On the way into the complex, realising that Panny and I were the only two foreigners in town, the guys at the front had to phone through and arrange a tour guide for us. This seemed to be standard practice. If you manage to get through the entrance without a guide, for sure someone will come over to you and speak in English at some point to arrange you a guide. At the start we refused to accept a guide, showing our guidebook and saying we would prefer to do things ourselves. In the end we stayed with the guide for most of the tour and it was no problem. We were worried of having to leave a tip for the guide as well – but they don’t want one. In fact I think it would be rude to offer it – the only offerings in here should be to the Shrine in respect to Imam Reza.

imam reza entrance

At the entrance to the Imam Reza Shrine before entering and being joined by a tour guide.

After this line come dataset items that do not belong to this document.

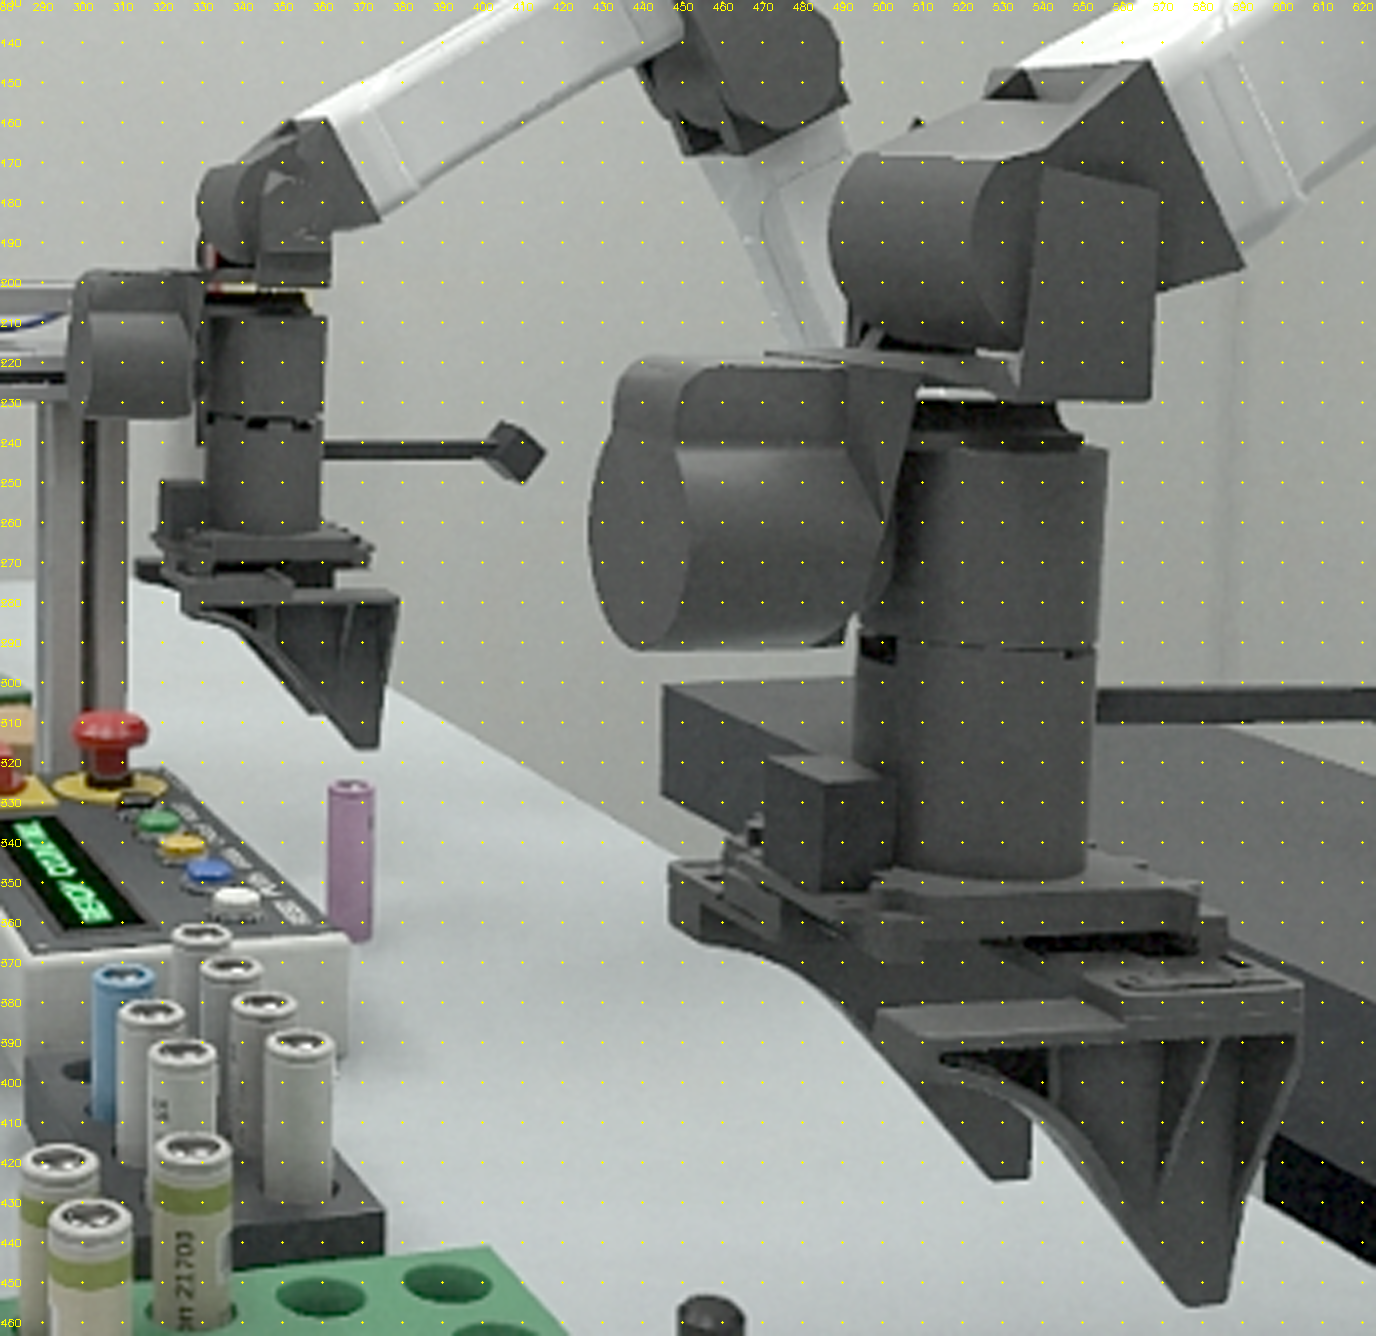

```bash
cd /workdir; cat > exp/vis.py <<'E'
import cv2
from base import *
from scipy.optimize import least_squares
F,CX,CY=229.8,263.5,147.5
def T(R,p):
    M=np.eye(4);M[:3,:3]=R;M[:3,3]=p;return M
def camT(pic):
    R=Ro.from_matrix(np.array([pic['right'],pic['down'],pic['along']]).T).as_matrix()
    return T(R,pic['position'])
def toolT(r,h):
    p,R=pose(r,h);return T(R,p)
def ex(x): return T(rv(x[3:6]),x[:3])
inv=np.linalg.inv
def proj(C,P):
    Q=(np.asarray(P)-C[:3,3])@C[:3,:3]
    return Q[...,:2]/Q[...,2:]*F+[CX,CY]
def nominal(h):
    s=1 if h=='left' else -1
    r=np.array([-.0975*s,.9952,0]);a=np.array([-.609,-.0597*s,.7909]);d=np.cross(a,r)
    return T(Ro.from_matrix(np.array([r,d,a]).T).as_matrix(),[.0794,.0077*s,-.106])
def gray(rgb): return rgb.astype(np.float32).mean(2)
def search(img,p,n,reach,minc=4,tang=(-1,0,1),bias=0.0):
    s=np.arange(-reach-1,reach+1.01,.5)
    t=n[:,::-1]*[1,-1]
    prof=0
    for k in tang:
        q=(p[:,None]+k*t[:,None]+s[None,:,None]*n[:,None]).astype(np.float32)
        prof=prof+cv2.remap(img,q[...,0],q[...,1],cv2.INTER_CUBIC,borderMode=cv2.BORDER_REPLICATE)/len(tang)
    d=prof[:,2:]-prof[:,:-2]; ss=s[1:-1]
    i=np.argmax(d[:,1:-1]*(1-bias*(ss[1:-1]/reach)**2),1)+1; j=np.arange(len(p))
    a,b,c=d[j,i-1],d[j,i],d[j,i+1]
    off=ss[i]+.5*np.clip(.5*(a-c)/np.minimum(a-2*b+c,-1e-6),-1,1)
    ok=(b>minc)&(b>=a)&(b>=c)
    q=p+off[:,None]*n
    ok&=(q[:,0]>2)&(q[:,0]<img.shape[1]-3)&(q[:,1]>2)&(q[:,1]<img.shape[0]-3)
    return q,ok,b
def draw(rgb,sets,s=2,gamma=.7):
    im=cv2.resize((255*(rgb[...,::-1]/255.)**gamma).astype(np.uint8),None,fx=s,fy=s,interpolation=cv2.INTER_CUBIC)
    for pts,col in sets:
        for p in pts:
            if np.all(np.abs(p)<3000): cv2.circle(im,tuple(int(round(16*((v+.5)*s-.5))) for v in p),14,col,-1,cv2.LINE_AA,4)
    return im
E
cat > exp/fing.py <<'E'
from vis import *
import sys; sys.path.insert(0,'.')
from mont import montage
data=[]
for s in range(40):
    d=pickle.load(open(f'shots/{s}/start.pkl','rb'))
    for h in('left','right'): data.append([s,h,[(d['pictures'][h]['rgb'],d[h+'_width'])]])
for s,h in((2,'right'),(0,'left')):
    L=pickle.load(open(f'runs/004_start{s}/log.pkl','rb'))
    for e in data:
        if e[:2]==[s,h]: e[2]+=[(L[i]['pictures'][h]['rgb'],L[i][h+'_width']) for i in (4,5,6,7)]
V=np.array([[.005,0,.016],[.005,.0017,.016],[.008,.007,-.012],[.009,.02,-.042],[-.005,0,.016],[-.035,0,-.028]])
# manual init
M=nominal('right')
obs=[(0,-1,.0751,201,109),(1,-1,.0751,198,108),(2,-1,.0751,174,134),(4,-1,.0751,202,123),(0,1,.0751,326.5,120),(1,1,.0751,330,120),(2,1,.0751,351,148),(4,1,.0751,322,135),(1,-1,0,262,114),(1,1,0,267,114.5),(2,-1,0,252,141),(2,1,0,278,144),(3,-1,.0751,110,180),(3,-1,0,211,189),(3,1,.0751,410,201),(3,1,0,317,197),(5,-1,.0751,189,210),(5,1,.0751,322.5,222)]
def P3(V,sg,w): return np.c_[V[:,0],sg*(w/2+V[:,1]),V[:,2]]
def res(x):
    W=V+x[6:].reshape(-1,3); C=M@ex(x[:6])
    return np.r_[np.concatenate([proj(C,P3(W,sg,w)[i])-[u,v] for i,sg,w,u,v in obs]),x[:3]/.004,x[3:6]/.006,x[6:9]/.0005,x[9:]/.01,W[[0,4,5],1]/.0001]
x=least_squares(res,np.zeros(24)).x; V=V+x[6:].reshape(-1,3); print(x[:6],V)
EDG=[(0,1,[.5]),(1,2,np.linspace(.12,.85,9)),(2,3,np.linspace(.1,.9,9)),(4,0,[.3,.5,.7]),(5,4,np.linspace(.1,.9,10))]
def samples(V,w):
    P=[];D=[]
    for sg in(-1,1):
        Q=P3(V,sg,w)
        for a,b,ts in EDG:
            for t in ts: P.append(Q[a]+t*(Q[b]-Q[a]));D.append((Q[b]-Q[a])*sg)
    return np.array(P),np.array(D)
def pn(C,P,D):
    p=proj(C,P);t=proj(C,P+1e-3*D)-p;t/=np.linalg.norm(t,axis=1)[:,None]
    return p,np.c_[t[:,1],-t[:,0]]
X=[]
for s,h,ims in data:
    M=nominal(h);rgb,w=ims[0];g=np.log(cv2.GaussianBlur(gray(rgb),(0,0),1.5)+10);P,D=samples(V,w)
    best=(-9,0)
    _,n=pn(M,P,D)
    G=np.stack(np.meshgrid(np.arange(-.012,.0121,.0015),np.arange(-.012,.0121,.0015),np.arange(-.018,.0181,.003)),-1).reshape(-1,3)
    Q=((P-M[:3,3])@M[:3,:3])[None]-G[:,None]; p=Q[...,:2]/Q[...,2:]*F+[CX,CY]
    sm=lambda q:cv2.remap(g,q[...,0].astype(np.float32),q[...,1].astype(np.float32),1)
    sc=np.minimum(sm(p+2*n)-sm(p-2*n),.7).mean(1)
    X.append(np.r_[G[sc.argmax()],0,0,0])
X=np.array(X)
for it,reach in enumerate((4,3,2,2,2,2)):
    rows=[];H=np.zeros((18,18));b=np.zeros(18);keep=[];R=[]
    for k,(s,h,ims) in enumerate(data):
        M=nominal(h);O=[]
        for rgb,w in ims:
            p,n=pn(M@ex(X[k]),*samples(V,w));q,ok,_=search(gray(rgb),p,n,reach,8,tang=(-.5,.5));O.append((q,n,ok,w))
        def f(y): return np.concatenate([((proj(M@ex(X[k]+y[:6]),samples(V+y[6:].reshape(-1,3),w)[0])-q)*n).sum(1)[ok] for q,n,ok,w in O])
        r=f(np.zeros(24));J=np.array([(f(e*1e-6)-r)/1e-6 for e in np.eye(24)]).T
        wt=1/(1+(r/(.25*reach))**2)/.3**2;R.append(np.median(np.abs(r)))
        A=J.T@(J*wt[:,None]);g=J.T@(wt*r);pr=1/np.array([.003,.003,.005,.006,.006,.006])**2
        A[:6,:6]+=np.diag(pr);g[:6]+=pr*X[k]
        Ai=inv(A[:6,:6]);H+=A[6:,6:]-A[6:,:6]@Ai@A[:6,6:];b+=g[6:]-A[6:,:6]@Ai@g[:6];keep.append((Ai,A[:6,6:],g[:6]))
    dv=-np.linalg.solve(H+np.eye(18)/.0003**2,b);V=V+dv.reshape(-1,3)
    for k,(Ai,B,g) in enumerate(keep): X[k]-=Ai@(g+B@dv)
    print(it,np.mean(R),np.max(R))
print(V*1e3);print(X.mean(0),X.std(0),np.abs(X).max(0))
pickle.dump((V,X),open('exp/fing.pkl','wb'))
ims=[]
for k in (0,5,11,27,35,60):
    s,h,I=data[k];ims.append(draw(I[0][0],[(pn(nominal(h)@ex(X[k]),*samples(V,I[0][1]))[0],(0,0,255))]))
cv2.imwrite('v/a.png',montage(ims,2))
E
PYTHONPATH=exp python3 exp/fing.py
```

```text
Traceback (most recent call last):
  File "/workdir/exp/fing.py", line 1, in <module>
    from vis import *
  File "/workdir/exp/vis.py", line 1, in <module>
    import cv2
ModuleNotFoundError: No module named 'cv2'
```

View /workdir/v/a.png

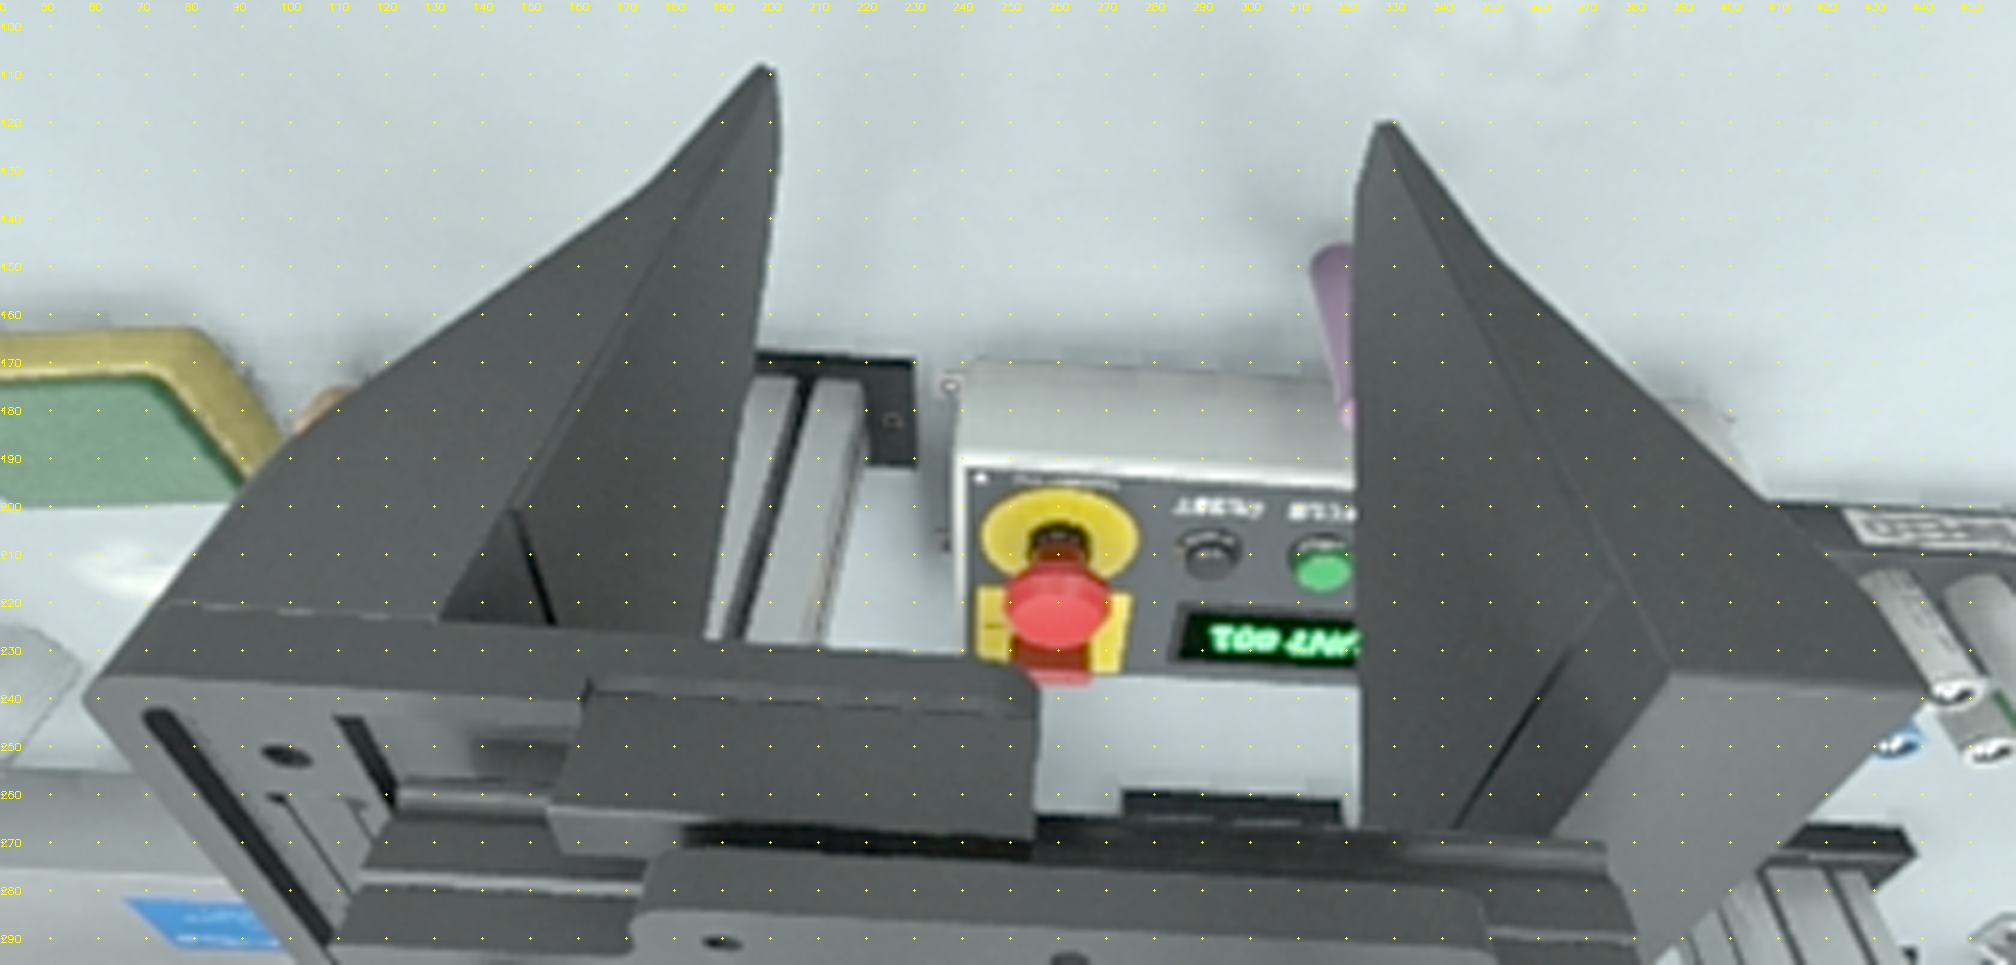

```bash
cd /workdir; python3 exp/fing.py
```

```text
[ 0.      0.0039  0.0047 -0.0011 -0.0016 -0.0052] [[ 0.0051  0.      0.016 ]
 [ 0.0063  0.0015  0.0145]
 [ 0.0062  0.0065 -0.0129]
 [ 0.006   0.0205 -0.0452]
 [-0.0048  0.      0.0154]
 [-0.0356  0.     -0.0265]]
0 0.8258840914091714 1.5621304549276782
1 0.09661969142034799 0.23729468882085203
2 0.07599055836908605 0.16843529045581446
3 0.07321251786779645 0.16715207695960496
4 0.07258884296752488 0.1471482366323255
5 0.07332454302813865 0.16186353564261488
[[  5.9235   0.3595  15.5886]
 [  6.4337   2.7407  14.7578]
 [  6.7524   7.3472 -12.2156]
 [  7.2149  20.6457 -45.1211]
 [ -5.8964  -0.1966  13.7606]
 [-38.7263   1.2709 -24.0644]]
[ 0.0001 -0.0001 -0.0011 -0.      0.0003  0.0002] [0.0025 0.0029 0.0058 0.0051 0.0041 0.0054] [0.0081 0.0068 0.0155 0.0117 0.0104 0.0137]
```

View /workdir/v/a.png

We had two guides, both female. The thing is, these two guides allowed us to take photos (which is normally forbidden) and they seemed to have a genuine interest in us. We asked if we could be in photos with them, and the two guides refused, they don’t want to be photographed, so grab the photos you want and be discreet but don’t go over the top.

A photo inside the Imam Reza Shrine.

A photo inside the Imam Reza Shrine.

I should also mention that the museums inside the Imam Reza Shrine have an entry fee for tourists/foreigners. On the entrances to these museums, Panny and I refused to pay entrance fee saying we weren’t interested in the museums (1 was a carpet museum and we had already seen a very over-rated carpet museum that week in Tehran).

Carpets in the Carpet Museum inside the Imam Reza complex.

Carpets in the Carpet Museum inside the Imam Reza complex.

When the guides found out we weren’t interested, they let us in everywhere for free. We spent about 3 hours in total inside the complex and didn’t pay for anything. You’ll get that too if you just keep saying no to entry fees.

Imam Reza Shrine in Mashhad, Iran

Imam Reza Shrine in Mashhad, Iran

What Else in Inside the Imam Reza Shrine?

The Imam Reza Shrine is understandably massive and while the Lonely Planet Iran book is a good start, you can ask to head straight to the information centre once inside the shrine.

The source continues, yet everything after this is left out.